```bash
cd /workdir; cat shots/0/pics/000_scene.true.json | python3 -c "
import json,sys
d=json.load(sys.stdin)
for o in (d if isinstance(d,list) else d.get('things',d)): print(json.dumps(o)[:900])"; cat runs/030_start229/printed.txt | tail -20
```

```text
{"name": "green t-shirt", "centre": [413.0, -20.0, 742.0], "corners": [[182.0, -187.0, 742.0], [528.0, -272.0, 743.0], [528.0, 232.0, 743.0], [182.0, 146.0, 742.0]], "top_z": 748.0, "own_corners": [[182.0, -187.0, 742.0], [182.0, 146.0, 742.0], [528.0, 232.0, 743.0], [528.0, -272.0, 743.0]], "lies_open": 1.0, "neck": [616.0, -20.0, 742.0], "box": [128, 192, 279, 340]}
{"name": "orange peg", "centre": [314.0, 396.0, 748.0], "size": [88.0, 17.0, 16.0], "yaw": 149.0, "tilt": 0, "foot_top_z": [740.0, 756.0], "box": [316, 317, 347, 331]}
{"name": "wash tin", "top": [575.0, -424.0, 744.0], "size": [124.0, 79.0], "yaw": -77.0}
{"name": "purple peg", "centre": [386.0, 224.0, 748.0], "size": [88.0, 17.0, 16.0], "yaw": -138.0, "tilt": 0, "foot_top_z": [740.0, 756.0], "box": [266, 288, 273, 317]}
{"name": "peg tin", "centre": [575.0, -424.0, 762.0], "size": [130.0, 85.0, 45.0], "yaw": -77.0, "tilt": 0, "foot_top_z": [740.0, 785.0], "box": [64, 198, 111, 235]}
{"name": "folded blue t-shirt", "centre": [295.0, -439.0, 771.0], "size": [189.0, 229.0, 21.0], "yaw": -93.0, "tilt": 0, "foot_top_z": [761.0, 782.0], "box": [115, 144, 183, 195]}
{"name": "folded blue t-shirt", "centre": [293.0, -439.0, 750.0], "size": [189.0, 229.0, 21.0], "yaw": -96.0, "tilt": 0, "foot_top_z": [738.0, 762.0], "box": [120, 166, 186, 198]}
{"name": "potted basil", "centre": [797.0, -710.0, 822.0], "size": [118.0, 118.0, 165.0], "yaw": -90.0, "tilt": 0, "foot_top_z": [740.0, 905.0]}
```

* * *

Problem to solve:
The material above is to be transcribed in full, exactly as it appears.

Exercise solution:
```bash
cd /workdir; cat shots/0/pics/000_scene.true.json | python3 -c "
import json,sys
d=json.load(sys.stdin)
for o in (d if isinstance(d,list) else d.get('things',d)): print(json.dumps(o)[:900])"; cat runs/030_start229/printed.txt | tail -20
```

```text
{"name": "green t-shirt", "centre": [413.0, -20.0, 742.0], "corners": [[182.0, -187.0, 742.0], [528.0, -272.0, 743.0], [528.0, 232.0, 743.0], [182.0, 146.0, 742.0]], "top_z": 748.0, "own_corners": [[182.0, -187.0, 742.0], [182.0, 146.0, 742.0], [528.0, 232.0, 743.0], [528.0, -272.0, 743.0]], "lies_open": 1.0, "neck": [616.0, -20.0, 742.0], "box": [128, 192, 279, 340]}
{"name": "orange peg", "centre": [314.0, 396.0, 748.0], "size": [88.0, 17.0, 16.0], "yaw": 149.0, "tilt": 0, "foot_top_z": [740.0, 756.0], "box": [316, 317, 347, 331]}
{"name": "wash tin", "top": [575.0, -424.0, 744.0], "size": [124.0, 79.0], "yaw": -77.0}
{"name": "purple peg", "centre": [386.0, 224.0, 748.0], "size": [88.0, 17.0, 16.0], "yaw": -138.0, "tilt": 0, "foot_top_z": [740.0, 756.0], "box": [266, 288, 273, 317]}
{"name": "peg tin", "centre": [575.0, -424.0, 762.0], "size": [130.0, 85.0, 45.0], "yaw": -77.0, "tilt": 0, "foot_top_z": [740.0, 785.0], "box": [64, 198, 111, 235]}
{"name": "folded blue t-shirt", "centre": [295.0, -439.0, 771.0], "size": [189.0, 229.0, 21.0], "yaw": -93.0, "tilt": 0, "foot_top_z": [761.0, 782.0], "box": [115, 144, 183, 195]}
{"name": "folded blue t-shirt", "centre": [293.0, -439.0, 750.0], "size": [189.0, 229.0, 21.0], "yaw": -96.0, "tilt": 0, "foot_top_z": [738.0, 762.0], "box": [120, 166, 186, 198]}
{"name": "potted basil", "centre": [797.0, -710.0, 822.0], "size": [118.0, 118.0, 165.0], "yaw": -90.0, "tilt": 0, "foot_top_z": [740.0, 905.0]}
```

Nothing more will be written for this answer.